TNBC Gut Microbiota During Neoadjuvant Treatment

NCT06610097 · Status: RECRUITING · Phase: NA · Type: INTERVENTIONAL · Enrollment: 30

Last updated 2025-04-23

No results posted yet for this study

Summary

The gut microbiome is made up of the microbes (such as bacteria, viruses, and other organisms too small to see with the naked eye) that live in the digestive tract and has been shown to be important in metabolizing food, extracting vitamins and nutrients from food, and maintaining a healthy gut lining.

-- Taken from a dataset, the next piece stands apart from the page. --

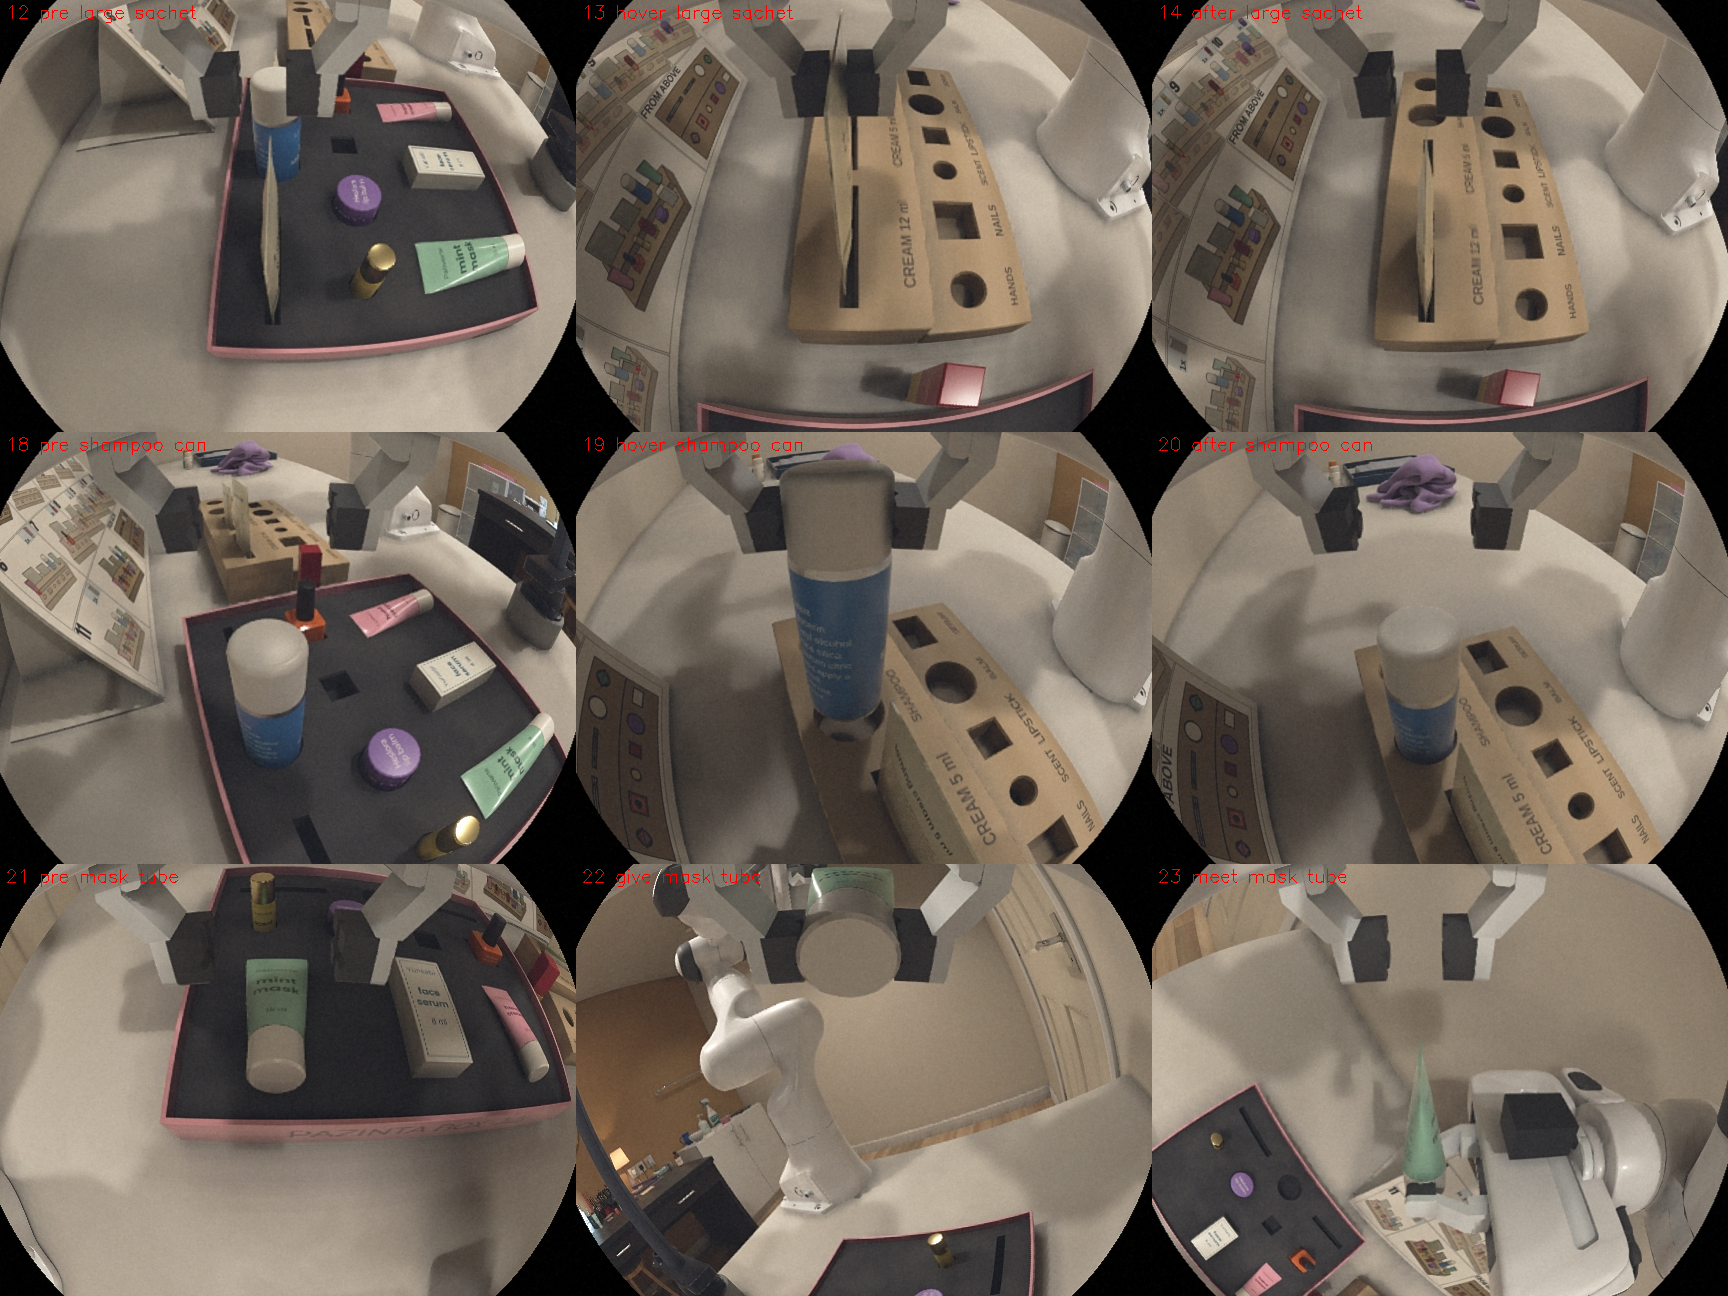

The gut microbiome plays an important role in overall health and has been shown to dynamically change in response to early-stage triple-negative breast cancer-directed therapies, which in turn has been associated with worse outcomes. As the gut microbiome can be further modulated with dietary changes during cancer treatment, it is an ideal potential modifiable risk factor in cancer patients. However, due to multiple confounding factors such as dietary intake, mood, and activity, its utility as part of the oncologic clinical assessment remains unclear.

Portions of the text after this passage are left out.